The Twelf Wiki
Twelf is a programming language and theorem prover designed at Carnegie Mellon. As a college sophomore in 2003, I started working with Andrew Appel, among the first researchers to use Twelf outside of Carnegie Mellon. As I began my own undergraduate research with Twelf, I identified a need that was not met by the formal documentation and mailing list. People outside of the Carnegie Mellon needed more informal sources of introductions, tutorials, and intuition-building exercises.
In one form or another, I’ve been maintaining that resource for almost two decades!
Version 1: 2004-2006
With the encouragement of my undergraduate thesis advisor, David Walker, I petitioned Twelf co-author Frank Pfenning for space on one of his servers where I could manage a wiki resource using PmWiki.
Version 2: 2006-2024
When I started a doctoral program at Carnegie Mellon in the fall of 2006, a number of students in my research group were excited about growing the Twelf Wiki as a more complete resource. I used my school-provided desktop to run a MediaWiki instance for this more ambitious project.
I learned enough PHP to do a few customizations:
- The web server had an API endpoint that took Twelf code, ran it on the server, and returned Twelf’s response, along with a disk cache to avoid re-computation.
- A “Twelf Live” page provided an interface to this API endpoint, allowing anyone to use Twelf in the browser.
- A MediaWiki extension provided syntax highlighting and (using the aforementioned endpoint) the ability to show Twelf’s response to certain inputs inline on a page.
Thanks to the significant editorial contributions of a half dozen colleagues, the Twelf Wiki became a valuable resource. From September 2007 on, the wiki became twelf.org, the official home of the software.
Additionally, from 2006-2011 I hosted a nightly build process of Twelf that re-ran any changes against a large regression suite, approximating the modern best practice of continuous integration years before tools like Travis CI standardized open-source practices. (This same suite now runs as a GitHub action.)
Version 3: 2024-
I administered the Twelf Wiki without much fuss for longer than the company named “Twitter” existed.

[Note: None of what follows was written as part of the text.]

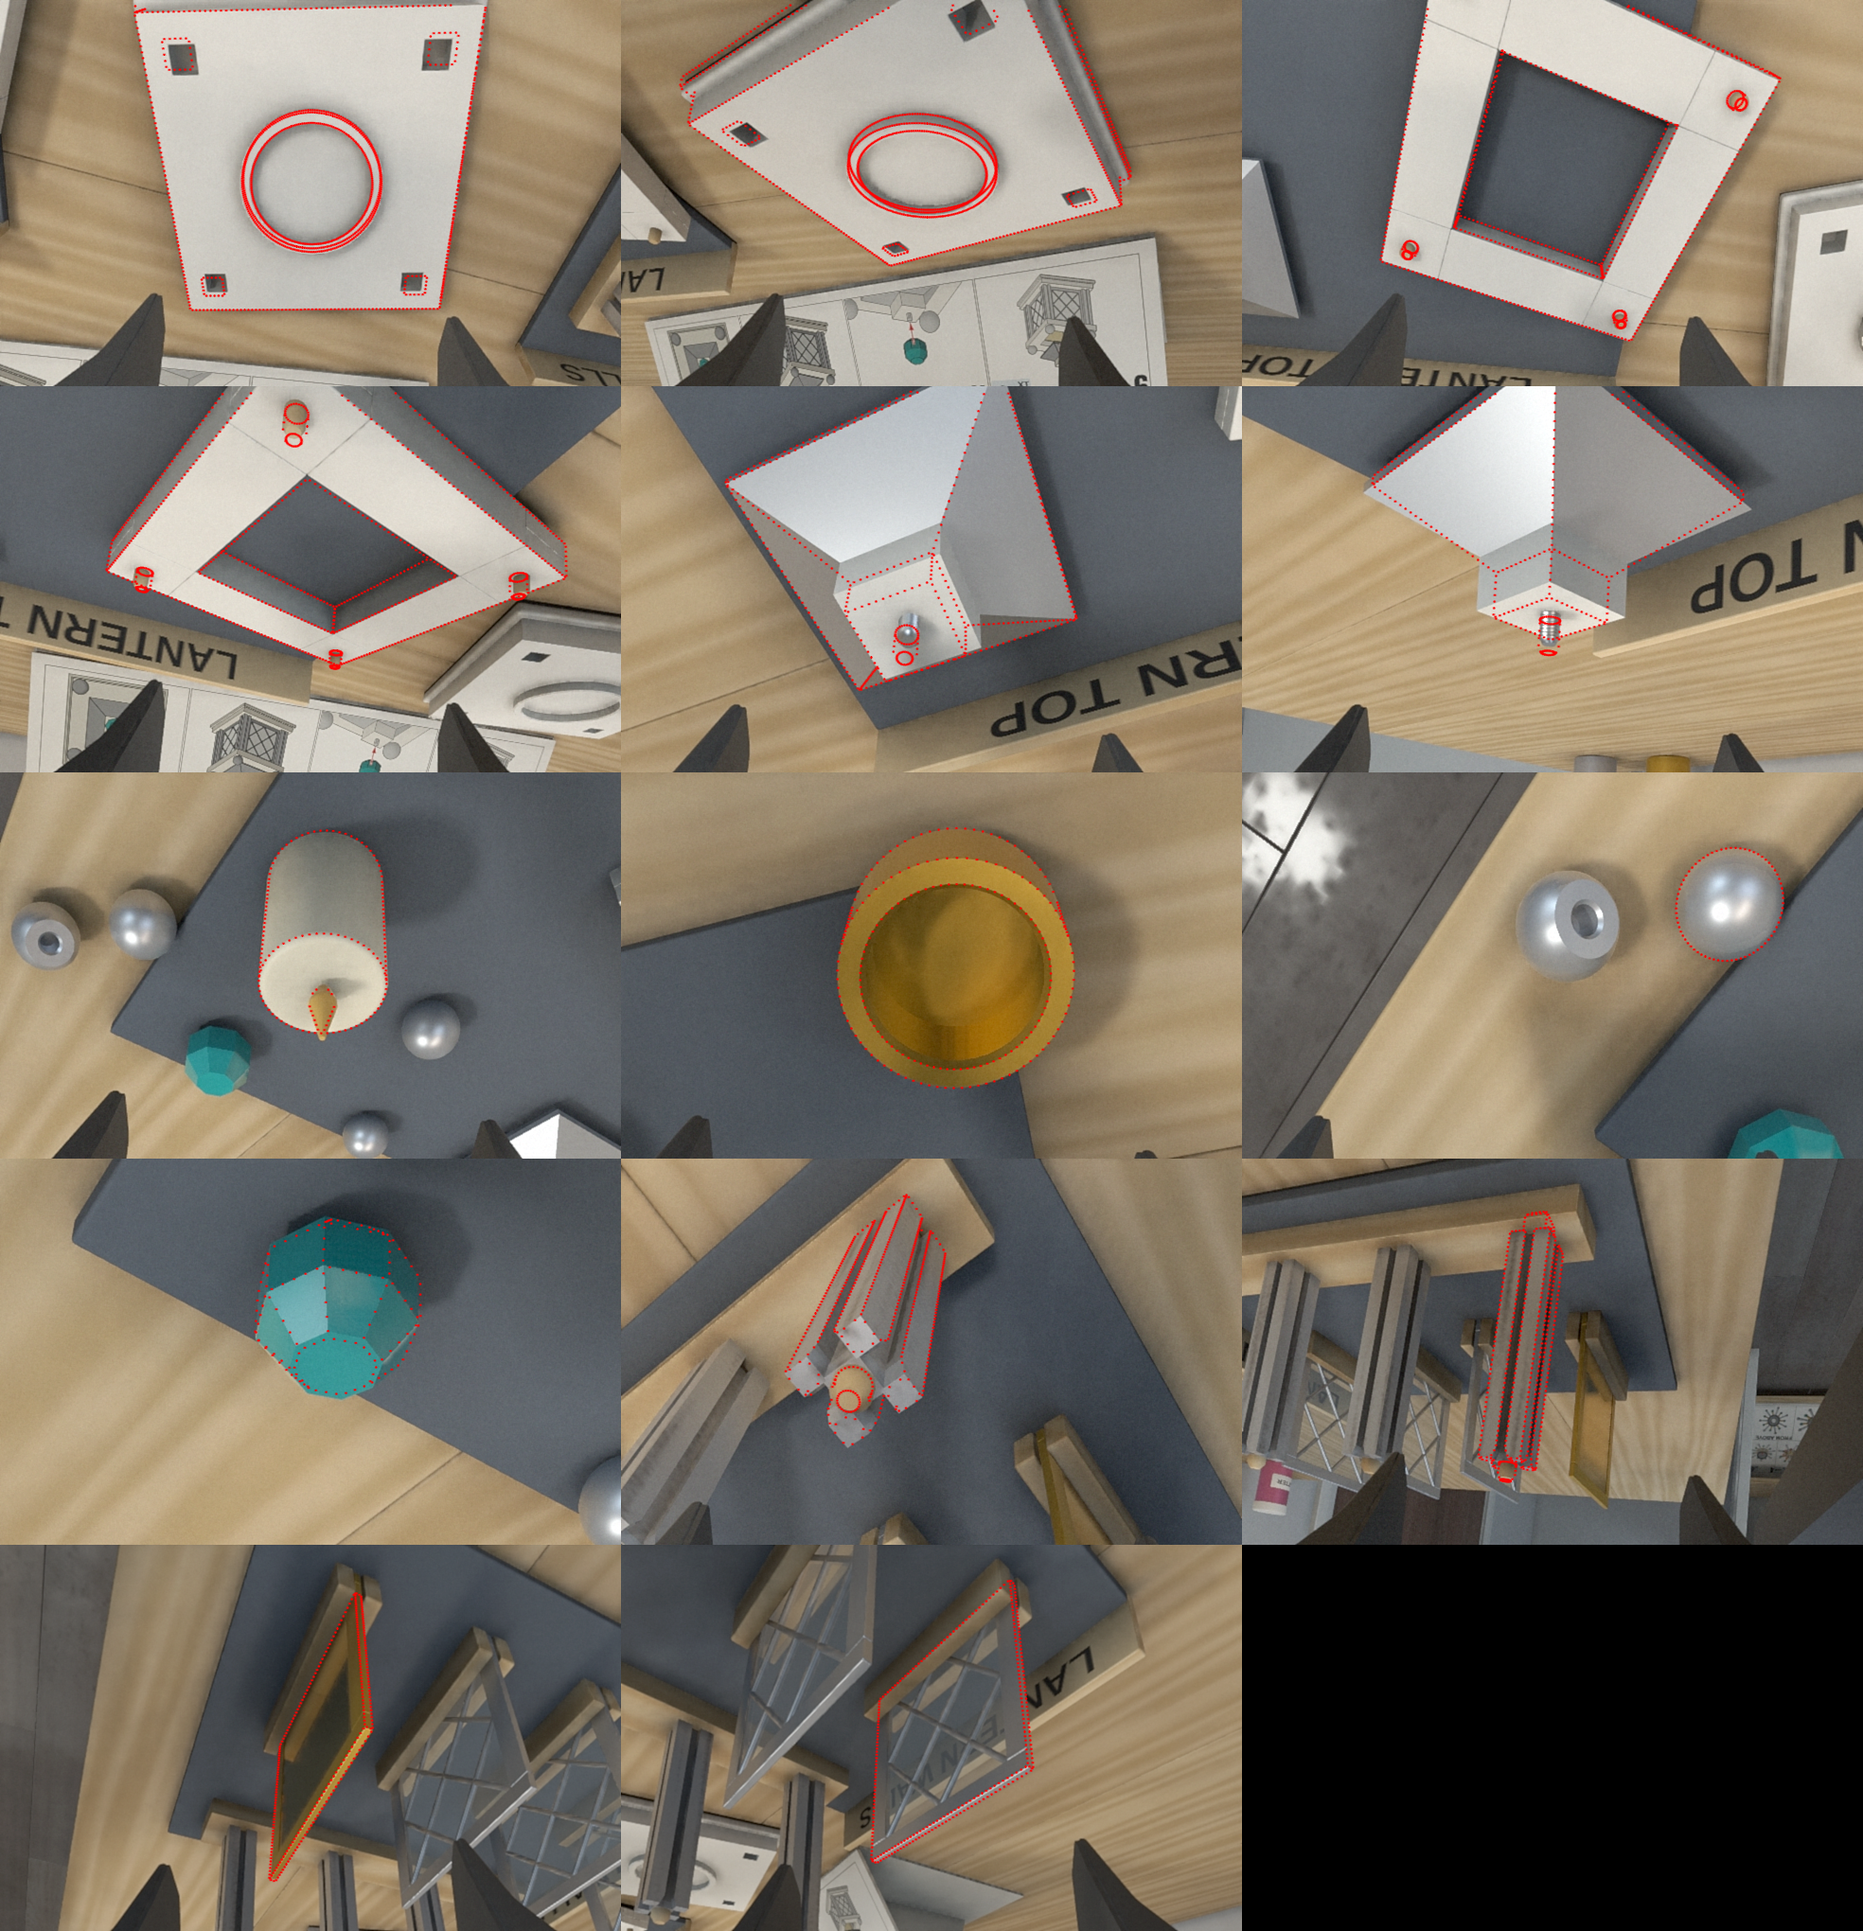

However, I was incurring ongoing hosting costs managing the cloud-based virtual machines that hosted Twelf, the outdated version of Mediawiki lacked some necessary tools for eliminating spam accounts, and the custom extensions made it difficult to upgrade Mediawiki.
In 2024, inspired by my spouse, Chris Martens, running a public course on Twelf, I transitioned twelf.org to its current form as an Starlight-generated static site with help from Jason Reed.
Meanwhile, Jason and Adam Goode did some compiler hacking to allow Twelf to run entirely in the browser. Utilizing their tool, I wrote a component that allows any piece of Twelf on the wiki to be opened in a browser-based editor along with its context.
The result is quite lovely: a modern website with rich content that invites interaction and learning, but with no analytics, no backend, and almost no JavaScript. It can easily take contributions through GitHub pull requests, and can be built locally by anyone with access to the git repository.